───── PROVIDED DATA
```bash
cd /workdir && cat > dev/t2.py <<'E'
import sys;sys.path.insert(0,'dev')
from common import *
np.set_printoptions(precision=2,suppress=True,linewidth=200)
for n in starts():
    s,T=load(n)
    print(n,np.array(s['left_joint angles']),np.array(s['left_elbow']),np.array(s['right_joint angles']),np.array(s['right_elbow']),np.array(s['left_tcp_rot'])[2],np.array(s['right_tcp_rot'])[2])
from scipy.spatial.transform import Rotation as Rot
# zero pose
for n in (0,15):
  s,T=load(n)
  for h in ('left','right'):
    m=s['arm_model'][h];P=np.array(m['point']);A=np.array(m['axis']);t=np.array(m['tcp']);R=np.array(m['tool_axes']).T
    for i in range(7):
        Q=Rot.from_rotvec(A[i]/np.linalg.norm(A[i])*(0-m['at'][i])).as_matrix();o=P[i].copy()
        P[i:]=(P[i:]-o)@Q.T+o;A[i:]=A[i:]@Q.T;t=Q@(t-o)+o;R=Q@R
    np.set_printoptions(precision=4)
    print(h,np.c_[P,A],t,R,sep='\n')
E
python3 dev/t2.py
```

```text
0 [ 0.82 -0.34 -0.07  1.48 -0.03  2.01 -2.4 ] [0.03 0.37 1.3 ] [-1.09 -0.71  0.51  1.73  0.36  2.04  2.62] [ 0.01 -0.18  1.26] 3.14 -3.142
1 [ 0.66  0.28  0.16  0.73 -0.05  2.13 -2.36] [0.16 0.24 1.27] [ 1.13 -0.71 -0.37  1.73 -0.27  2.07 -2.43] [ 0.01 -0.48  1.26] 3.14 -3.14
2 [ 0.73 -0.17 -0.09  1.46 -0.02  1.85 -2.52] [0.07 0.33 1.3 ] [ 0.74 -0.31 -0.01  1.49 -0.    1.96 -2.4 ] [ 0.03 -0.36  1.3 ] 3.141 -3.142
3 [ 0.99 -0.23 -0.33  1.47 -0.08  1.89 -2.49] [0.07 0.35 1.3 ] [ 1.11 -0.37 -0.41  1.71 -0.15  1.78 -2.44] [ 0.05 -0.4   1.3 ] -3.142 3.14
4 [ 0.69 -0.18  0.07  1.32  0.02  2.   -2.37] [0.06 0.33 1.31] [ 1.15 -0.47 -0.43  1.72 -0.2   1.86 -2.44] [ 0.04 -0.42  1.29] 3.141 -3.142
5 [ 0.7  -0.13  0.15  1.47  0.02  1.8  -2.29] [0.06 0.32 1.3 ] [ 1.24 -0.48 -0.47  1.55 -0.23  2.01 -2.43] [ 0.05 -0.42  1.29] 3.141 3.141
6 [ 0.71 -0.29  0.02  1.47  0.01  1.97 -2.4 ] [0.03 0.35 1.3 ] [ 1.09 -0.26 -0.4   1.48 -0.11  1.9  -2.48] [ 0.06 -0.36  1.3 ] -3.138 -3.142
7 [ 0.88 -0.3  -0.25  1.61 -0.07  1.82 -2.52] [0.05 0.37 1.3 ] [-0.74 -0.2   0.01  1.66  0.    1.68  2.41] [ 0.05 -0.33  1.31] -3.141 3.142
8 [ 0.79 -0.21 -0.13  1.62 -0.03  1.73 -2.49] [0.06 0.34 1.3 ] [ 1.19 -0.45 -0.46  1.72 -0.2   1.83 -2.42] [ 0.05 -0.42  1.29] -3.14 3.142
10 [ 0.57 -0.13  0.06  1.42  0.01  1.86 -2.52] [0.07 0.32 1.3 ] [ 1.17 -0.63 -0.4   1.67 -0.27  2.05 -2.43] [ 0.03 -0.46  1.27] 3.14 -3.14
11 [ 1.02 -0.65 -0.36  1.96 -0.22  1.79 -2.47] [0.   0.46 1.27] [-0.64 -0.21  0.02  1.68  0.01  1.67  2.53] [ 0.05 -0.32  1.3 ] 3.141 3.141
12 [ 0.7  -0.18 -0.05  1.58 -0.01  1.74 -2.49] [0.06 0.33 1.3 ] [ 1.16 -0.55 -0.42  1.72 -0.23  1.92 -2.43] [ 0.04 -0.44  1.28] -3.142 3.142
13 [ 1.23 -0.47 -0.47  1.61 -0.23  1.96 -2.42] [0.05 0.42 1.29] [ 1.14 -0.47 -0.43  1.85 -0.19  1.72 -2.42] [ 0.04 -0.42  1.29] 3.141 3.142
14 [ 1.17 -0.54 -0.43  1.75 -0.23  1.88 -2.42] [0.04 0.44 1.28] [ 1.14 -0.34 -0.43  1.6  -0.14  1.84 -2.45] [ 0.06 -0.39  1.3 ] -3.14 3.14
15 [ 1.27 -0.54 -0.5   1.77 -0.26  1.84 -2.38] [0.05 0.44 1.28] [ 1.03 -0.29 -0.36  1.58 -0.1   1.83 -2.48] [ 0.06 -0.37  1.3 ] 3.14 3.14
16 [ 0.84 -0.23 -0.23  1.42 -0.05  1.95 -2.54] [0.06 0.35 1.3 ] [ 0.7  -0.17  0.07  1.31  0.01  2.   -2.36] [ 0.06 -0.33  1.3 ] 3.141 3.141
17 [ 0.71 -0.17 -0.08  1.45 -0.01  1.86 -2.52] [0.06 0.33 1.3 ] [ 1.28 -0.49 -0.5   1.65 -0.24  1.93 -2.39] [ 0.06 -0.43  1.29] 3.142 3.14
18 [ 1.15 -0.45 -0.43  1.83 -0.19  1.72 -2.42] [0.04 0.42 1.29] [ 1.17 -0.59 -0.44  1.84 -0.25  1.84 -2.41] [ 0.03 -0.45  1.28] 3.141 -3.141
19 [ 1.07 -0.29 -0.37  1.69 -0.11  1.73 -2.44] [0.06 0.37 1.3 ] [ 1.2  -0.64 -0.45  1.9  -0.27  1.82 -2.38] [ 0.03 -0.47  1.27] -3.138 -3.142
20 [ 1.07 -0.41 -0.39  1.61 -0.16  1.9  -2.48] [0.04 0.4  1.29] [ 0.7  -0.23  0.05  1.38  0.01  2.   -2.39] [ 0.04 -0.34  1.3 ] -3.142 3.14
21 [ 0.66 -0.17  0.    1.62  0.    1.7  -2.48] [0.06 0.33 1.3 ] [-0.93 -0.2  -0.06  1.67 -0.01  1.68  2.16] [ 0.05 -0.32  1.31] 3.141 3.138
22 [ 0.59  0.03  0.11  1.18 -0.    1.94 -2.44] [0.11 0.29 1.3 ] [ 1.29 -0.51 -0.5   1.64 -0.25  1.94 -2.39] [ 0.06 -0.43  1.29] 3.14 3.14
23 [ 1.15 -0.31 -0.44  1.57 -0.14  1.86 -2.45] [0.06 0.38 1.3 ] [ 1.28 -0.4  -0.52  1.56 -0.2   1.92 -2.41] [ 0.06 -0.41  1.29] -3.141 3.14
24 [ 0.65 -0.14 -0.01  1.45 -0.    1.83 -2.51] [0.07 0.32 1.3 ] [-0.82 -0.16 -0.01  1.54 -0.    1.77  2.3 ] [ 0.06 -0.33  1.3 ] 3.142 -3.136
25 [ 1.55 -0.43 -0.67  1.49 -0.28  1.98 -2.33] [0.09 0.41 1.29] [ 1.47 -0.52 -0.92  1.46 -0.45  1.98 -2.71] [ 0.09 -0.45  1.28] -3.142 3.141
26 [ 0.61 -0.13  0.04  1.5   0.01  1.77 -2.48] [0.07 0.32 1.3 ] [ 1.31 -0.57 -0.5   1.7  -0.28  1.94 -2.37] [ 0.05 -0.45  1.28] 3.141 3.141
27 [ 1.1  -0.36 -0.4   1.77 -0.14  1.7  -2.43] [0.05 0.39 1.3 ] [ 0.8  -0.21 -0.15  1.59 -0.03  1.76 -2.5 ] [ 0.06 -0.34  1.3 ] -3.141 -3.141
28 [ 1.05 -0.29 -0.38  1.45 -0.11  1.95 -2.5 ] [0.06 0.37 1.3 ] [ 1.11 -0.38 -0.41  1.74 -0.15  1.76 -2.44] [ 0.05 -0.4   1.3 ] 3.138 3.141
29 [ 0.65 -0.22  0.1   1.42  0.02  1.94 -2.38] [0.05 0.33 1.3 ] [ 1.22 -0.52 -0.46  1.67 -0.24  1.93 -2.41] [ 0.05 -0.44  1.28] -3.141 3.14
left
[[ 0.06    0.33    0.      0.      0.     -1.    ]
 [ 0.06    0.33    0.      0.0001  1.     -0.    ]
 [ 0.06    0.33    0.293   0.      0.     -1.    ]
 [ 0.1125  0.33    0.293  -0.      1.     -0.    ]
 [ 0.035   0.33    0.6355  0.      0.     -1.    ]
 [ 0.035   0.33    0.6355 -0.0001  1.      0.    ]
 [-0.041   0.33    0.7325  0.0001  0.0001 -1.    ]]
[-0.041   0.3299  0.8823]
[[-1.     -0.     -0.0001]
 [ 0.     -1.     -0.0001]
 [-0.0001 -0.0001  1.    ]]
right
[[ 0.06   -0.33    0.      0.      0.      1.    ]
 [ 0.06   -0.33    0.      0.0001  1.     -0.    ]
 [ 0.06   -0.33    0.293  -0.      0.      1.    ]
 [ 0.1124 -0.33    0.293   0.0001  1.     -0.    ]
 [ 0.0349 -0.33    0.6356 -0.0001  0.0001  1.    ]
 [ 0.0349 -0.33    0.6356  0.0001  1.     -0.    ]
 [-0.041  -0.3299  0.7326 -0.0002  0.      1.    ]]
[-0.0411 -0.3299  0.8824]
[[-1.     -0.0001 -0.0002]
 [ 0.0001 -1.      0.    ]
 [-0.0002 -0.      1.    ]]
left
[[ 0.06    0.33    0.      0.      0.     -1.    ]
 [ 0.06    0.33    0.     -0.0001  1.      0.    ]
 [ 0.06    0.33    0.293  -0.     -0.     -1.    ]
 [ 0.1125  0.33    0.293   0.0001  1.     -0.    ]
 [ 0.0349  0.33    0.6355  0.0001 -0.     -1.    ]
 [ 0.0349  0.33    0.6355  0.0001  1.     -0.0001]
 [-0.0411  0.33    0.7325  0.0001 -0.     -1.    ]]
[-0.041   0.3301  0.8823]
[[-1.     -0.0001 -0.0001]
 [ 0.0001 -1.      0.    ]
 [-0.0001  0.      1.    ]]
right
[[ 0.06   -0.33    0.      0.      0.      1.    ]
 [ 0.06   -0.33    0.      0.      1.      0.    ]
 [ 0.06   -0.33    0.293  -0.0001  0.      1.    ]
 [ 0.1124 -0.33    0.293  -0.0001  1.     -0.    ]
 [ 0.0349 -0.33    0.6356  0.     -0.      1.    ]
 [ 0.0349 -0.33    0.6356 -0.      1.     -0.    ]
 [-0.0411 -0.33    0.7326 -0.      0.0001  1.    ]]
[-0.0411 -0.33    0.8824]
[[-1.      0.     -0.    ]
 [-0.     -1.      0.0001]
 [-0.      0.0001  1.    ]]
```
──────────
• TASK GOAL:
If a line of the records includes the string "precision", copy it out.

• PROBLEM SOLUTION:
np.set_printoptions(precision=2,suppress=True,linewidth=200)
    np.set_printoptions(precision=4)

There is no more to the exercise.